Quoi qu’il en soit, tout le talent de Becker réside aussi dans cette faculté à conserver le mystère en n’insistant sur rien. Sa mise en scène, élégante, discrète mais savamment orchestrée au gré d’un découpage technique minutieux, fait de lui le plus digne représentant français du classicisme. Plans sages, tempo régulier et presque lent, dialogues simples dénués de toute recherche emphatique ou poétique, contrairement à beaucoup de films français de l’époque ; il n’y a rien d’ostentatoire dans Falbalas. Pourtant la chronique s’empreint peu à peu d’un tragique latent, plus douloureux que bien des mélodrames revendiqués. Comme toujours chez Becker, chaque comédien semble irremplaçable dans son rôle. C’est notamment le cas de Raymond Rouleau. Cet ancien pensionnaire du Conservatoire de Bruxelles, très à l’aise dans la fantaisie (Clarence déjà dans Dernier Atout, L’Honorable Catherine auprès d’Edwige Feuillère), s’était rarement montré à son avantage en jeune premier romantique. Il était même, avouons-le, franchement transparent dans L’Assassinat du Père Noël ou Mam’zelle Bonaparte. Il est ici comme transfiguré et communique au personnage de Philippe Clarence toute la dimension exaltée et véritablement hantée qui le rend absolument inoubliable.
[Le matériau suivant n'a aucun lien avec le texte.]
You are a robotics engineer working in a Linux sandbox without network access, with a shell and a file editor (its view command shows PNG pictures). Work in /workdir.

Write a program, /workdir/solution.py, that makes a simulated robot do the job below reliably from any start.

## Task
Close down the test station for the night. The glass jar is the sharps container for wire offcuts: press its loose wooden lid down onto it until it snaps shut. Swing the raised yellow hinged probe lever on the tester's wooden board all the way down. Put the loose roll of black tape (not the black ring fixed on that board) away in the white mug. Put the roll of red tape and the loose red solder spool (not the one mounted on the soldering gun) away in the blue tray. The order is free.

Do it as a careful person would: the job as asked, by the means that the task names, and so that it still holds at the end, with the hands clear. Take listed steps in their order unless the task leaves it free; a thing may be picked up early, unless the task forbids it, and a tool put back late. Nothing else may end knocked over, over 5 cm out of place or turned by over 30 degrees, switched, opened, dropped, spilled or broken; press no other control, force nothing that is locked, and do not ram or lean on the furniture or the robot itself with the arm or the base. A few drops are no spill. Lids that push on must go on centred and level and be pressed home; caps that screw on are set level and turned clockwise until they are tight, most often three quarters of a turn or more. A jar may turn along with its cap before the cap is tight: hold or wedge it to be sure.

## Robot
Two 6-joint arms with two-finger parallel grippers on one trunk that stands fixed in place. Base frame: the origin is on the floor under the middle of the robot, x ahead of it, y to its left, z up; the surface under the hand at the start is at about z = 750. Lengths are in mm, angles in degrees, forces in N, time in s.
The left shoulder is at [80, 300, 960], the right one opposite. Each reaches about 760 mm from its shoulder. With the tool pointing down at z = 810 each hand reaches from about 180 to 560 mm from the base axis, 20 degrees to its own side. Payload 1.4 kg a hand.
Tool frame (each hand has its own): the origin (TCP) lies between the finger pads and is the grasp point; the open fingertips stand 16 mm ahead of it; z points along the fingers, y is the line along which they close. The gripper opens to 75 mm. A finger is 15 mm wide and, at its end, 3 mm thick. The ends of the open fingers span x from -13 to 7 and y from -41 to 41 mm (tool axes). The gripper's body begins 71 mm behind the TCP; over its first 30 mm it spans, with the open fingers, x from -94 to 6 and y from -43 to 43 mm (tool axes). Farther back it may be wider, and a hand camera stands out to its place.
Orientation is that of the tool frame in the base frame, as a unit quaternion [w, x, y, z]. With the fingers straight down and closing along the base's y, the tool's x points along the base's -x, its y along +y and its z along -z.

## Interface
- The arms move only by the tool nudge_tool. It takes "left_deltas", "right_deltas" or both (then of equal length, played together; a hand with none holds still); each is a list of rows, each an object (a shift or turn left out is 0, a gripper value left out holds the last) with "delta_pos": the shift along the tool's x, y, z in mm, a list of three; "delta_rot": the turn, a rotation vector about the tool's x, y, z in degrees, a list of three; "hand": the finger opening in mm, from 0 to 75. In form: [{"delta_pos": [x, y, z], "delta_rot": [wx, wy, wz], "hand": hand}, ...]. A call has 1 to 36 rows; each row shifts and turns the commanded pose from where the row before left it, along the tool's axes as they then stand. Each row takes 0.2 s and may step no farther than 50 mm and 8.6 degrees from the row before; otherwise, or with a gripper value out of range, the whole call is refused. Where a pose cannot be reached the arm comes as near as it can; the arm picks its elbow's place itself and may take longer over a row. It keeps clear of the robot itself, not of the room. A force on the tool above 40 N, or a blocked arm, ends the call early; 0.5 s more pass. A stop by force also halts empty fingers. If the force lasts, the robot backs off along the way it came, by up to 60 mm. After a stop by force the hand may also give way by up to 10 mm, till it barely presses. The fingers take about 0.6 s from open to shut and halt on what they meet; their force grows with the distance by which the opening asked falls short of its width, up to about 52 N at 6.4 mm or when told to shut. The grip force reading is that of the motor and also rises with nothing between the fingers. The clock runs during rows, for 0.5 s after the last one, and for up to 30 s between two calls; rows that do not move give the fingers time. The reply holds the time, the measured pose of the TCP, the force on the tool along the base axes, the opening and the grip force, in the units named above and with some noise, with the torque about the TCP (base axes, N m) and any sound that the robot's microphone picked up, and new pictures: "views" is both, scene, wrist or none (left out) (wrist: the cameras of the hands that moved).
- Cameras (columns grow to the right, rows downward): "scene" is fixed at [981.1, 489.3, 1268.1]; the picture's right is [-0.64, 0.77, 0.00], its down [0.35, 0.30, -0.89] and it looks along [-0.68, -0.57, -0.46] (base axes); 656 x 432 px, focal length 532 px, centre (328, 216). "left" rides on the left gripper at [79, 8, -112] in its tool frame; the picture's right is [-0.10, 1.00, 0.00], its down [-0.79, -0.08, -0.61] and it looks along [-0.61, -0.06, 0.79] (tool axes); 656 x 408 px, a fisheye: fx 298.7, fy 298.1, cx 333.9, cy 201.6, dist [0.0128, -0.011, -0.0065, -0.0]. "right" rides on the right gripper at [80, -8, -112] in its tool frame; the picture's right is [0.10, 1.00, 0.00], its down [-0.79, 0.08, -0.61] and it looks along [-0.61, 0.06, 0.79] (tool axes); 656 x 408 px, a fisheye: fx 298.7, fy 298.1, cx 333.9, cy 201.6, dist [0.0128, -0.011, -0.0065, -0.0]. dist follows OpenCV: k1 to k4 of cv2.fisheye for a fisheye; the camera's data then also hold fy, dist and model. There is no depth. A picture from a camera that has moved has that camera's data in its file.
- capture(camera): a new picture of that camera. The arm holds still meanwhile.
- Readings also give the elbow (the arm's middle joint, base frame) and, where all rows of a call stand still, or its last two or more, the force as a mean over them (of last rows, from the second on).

Signalons que Becker, huit ans plus tard, retrouvera l’univers de la mode le temps d’une comédie merveilleuse de charme et de simplicité, portée par l’abattage de l’exquise Anne Vernon, Rue de l’estrapade, prouvant une fois de plus son talent éclectique, l’un des plus sûrs du cinéma français. Jean Servais y campait un styliste en définitive assez proche de Clarence, à ceci près qu’il s’avérait finalement homosexuel.